There's nothing quite like returning to a place after a long time gone to make me realize I've changed. It's not the obvious effects of aging or momentous life events that I notice, but a subtle shift in perspective that draws out previously unseen details in the landscapes I used to know so well.
When I first moved back to Santa Fe in 2018 after a little less than a decade of living elsewhere, these realizations hit me in constant waves alongside the discovery of things that really are new: on the way to a new brewery, a wrong turn into a neighborhood where I never set foot growing up. A little blue door I'd never noticed in an adobe wall I passed countless times as a child. A heart I'd never seen and the words K + L summer '02 scratched into the pavement beneath a bus stop where I used to wait with my headphones jammed into my ears and my gaze caught up in oncoming traffic. Now, there's a homeless camp behind the bus stop that wasn't there before. It begs the question, is Santa Fe's homeless population rising? And if so, why?
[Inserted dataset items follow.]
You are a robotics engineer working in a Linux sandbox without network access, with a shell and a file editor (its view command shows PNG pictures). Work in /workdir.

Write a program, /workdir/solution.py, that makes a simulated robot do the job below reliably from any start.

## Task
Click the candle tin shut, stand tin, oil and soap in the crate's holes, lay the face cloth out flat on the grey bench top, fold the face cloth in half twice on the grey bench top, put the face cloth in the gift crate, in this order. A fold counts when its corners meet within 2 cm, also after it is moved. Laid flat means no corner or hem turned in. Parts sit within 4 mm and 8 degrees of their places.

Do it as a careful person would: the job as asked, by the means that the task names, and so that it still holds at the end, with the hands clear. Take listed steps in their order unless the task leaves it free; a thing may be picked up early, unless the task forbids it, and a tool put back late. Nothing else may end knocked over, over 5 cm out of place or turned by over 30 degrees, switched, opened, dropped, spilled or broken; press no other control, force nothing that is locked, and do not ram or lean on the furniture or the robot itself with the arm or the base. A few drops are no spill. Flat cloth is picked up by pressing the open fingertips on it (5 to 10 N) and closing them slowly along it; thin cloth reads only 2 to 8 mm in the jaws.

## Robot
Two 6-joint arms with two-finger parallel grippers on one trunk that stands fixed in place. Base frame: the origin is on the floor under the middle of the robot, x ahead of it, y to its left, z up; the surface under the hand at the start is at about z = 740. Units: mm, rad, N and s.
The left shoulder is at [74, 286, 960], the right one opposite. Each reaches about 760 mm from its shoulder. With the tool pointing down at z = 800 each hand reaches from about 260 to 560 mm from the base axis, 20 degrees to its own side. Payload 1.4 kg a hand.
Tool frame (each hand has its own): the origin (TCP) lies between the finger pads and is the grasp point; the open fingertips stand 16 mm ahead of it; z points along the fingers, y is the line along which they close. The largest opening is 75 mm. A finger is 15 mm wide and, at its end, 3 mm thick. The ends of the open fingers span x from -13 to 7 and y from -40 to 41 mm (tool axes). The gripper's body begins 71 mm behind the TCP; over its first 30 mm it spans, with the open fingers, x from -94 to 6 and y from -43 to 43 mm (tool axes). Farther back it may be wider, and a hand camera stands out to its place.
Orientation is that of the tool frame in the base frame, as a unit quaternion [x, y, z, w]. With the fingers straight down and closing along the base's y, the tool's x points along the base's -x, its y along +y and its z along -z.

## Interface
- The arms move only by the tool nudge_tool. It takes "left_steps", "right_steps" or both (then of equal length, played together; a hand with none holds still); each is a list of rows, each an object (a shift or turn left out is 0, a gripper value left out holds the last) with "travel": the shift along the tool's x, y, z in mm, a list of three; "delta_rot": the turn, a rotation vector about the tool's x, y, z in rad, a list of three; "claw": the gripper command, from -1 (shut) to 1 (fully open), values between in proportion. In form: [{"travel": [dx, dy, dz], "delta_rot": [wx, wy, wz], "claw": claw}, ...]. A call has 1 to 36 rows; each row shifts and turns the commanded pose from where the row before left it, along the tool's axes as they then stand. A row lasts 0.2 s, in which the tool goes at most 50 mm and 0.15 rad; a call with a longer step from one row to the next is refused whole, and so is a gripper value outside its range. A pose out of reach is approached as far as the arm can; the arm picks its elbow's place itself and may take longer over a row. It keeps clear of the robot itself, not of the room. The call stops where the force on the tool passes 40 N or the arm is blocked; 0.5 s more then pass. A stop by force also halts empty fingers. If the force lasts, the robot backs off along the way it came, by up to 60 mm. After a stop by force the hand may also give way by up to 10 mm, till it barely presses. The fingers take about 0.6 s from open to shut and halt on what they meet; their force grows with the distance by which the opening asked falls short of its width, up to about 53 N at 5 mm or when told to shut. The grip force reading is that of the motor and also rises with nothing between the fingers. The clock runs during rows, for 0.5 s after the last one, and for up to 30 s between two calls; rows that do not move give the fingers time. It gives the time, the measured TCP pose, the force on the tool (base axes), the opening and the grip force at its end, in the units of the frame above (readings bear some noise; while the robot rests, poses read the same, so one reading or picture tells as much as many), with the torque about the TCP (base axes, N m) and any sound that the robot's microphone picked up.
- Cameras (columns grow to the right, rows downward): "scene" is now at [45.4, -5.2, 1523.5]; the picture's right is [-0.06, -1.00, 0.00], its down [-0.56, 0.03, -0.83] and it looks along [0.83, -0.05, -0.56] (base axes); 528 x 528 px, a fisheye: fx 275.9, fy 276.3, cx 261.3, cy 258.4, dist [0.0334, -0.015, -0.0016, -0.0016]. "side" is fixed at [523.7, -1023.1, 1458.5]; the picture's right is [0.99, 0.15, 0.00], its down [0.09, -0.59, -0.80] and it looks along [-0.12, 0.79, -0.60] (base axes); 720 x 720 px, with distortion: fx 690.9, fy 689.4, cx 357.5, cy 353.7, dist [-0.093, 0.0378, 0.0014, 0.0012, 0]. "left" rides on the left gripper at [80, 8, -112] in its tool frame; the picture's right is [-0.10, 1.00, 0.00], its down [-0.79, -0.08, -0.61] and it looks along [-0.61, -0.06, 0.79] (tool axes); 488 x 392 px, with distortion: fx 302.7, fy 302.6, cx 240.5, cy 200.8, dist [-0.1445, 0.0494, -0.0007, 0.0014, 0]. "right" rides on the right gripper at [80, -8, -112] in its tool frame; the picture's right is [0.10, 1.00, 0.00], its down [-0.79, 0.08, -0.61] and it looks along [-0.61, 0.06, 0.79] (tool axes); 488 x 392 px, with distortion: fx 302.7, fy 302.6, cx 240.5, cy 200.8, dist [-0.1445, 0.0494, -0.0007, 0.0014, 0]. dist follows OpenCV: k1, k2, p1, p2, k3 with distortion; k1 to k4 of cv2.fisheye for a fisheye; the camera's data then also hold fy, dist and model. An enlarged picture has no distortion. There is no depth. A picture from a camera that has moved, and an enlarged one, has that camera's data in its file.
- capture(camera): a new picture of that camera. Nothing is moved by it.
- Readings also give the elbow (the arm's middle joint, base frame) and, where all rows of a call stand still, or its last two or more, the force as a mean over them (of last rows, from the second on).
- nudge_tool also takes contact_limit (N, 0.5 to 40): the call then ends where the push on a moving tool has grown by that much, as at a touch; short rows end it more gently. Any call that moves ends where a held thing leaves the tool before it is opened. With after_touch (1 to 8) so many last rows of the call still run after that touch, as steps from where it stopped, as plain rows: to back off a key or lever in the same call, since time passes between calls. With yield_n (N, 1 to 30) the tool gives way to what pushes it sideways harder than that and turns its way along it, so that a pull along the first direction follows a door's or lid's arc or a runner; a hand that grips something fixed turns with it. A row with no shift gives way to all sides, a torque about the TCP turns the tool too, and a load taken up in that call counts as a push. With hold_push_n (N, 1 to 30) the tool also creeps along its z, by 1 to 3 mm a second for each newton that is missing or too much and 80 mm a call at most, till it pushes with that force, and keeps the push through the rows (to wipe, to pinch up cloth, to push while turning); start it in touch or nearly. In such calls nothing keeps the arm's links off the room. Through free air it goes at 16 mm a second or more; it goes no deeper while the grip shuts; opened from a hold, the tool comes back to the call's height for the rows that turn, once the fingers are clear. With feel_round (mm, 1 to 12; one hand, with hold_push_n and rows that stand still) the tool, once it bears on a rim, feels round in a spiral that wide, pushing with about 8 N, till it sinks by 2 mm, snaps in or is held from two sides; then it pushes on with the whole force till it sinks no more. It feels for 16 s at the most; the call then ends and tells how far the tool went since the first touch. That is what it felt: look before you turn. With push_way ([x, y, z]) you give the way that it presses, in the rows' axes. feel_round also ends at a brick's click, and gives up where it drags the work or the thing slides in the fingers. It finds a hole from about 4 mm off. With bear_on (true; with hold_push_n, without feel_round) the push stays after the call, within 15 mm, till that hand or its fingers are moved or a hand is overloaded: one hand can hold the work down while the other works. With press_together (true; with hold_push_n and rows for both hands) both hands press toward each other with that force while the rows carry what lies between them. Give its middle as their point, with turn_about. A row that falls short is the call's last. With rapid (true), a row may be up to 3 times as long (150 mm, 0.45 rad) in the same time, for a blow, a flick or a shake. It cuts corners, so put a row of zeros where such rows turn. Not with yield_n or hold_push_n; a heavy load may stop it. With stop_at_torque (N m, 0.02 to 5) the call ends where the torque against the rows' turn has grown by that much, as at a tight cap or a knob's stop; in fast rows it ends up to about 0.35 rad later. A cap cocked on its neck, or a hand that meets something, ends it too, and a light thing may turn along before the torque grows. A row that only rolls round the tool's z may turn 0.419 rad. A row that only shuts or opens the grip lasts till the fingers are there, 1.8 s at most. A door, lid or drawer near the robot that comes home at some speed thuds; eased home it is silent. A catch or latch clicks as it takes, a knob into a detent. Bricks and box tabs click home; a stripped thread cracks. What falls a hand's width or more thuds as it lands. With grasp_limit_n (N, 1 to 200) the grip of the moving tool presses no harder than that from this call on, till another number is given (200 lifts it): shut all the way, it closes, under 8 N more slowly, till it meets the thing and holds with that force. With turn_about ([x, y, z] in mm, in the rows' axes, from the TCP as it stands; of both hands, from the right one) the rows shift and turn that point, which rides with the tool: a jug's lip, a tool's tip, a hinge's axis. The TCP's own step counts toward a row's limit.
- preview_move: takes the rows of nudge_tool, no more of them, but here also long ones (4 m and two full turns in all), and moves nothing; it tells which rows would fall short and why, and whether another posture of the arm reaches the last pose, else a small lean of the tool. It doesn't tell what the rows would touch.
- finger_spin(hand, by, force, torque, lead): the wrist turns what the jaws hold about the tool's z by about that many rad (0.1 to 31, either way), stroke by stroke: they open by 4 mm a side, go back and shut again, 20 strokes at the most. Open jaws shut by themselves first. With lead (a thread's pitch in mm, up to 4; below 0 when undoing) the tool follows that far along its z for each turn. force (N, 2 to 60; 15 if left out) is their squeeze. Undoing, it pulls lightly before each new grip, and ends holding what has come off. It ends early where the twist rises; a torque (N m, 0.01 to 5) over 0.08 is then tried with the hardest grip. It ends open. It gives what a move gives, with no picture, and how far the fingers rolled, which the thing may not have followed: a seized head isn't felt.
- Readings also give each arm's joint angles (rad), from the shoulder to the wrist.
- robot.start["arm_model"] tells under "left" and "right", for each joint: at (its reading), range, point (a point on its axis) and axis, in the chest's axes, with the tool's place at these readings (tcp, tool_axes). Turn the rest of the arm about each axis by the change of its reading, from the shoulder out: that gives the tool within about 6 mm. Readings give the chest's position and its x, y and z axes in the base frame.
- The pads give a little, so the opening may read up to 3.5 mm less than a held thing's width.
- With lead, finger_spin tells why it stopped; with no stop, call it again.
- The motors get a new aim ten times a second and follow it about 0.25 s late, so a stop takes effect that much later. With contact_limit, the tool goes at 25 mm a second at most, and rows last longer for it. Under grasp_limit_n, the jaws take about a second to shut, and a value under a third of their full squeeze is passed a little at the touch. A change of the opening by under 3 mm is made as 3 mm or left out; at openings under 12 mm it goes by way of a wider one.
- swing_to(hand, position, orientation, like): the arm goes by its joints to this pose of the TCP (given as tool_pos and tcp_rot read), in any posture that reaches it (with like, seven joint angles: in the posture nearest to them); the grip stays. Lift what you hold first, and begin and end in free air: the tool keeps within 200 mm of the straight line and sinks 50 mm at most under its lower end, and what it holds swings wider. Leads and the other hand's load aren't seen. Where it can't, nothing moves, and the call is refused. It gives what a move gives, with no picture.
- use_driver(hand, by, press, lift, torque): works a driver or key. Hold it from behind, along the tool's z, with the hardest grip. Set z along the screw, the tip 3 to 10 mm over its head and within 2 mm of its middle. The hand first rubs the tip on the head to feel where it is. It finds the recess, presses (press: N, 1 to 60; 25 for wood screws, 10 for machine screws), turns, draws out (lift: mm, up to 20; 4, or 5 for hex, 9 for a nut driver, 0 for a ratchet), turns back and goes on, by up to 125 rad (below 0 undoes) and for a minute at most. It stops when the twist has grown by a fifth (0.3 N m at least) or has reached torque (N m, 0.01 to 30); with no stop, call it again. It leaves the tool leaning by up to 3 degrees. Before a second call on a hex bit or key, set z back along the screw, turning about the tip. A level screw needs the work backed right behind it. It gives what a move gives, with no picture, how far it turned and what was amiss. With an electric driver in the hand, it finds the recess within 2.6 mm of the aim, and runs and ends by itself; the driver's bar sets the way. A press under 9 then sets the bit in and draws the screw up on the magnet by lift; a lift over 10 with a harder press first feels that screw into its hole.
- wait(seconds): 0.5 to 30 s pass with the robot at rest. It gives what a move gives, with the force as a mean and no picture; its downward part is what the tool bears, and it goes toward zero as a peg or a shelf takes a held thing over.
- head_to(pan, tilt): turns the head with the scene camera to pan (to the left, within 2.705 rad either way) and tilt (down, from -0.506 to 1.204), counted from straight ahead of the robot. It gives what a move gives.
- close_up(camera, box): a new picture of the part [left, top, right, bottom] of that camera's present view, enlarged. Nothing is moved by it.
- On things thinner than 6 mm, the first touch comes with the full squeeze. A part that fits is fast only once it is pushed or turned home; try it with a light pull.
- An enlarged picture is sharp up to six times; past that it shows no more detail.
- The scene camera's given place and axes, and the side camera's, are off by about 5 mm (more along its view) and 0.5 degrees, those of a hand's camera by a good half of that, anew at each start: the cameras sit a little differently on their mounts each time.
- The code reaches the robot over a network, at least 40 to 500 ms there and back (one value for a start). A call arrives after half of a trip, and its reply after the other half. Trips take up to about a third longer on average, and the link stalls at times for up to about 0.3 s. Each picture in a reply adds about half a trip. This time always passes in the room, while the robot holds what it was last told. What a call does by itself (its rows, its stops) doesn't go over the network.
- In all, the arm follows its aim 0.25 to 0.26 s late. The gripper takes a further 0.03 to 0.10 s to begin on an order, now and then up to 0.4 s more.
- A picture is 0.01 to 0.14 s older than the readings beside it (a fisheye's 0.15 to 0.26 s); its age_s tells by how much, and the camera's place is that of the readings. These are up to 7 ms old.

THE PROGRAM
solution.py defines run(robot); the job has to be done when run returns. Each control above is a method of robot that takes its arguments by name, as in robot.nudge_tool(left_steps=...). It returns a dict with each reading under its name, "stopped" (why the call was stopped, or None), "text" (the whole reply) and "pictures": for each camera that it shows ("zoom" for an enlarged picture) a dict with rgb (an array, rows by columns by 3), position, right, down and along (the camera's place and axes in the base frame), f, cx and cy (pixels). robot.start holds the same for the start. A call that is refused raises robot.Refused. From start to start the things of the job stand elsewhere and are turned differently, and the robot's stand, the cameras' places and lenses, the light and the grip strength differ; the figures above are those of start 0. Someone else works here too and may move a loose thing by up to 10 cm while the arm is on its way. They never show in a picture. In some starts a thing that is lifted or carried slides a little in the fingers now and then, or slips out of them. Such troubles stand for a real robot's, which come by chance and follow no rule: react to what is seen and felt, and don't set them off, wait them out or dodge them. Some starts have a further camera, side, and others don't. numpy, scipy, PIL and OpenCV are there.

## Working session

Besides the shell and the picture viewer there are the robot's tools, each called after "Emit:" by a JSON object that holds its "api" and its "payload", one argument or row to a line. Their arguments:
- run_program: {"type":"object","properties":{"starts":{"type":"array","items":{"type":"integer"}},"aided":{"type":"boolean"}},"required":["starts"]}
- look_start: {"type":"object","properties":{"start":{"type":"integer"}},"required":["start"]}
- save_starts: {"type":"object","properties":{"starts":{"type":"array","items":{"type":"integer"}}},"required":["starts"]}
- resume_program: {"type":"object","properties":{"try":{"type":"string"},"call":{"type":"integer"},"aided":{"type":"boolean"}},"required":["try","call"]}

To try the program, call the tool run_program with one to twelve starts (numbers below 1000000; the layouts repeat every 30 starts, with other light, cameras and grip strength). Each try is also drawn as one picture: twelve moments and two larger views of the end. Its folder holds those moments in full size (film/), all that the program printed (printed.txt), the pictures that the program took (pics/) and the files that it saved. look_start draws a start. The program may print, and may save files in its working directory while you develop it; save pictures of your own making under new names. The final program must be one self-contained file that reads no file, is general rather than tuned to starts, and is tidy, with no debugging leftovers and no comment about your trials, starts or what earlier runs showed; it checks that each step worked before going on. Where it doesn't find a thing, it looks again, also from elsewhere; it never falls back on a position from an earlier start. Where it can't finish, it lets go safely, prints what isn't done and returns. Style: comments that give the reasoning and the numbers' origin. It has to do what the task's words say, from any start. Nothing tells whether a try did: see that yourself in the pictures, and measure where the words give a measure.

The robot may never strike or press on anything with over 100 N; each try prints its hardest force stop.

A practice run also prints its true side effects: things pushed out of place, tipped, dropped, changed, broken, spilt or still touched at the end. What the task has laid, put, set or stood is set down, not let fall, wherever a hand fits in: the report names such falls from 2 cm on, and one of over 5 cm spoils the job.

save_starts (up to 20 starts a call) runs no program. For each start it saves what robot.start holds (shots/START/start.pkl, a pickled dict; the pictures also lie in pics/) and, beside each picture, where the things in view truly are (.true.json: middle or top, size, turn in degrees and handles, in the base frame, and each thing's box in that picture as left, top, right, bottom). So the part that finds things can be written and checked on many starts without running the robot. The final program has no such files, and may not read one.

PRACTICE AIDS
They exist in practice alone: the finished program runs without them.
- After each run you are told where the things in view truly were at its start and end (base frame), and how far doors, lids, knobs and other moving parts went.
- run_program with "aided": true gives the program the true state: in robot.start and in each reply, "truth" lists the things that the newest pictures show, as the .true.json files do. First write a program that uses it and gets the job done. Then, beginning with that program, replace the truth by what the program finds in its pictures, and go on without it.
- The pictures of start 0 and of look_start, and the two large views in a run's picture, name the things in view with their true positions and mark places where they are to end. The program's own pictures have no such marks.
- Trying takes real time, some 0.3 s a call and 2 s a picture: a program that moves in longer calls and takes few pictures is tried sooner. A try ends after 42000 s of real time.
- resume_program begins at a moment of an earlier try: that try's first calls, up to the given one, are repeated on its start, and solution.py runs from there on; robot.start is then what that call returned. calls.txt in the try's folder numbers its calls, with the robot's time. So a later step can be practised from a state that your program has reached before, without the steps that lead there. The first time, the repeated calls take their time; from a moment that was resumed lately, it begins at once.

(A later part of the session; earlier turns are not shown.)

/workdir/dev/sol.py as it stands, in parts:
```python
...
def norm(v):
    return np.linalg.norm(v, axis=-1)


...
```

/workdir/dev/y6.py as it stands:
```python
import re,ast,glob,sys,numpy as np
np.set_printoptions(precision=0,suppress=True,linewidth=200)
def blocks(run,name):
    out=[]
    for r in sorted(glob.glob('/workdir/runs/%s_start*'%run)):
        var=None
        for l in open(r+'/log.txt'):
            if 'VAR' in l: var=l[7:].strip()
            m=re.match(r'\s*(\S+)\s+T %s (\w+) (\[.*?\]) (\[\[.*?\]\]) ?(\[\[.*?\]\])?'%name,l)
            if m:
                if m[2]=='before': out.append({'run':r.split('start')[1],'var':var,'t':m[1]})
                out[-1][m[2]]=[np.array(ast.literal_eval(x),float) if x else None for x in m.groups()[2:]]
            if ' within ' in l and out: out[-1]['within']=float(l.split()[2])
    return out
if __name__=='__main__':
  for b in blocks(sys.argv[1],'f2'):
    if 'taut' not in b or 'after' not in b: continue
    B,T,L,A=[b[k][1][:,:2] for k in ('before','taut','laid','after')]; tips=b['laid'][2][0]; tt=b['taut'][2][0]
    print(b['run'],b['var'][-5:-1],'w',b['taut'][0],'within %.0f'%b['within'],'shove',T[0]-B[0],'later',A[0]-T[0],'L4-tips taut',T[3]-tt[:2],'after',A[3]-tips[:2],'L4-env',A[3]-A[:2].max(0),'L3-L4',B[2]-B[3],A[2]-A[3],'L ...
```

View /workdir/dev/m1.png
I count my lucky stars that within a year of coming home I snagged an unpaid internship at the Santa Fe Reporter that led to my current job as a staff writer, where I get to discover and rediscover the city where I was born with every story that I write.
To me, the sense of discovery is and always has been what makes the Reporter stand out and what makes working at a scrappy alt-weekly so much fun. We dig up the dirt on stories that otherwise might be forgotten in the rush of the news cycle but that still matter to you, the reader. We take our time introducing you to the quirky, creative people who make this city what it is. We bring you the backstory, the why and the how behind the who, what, when, and where.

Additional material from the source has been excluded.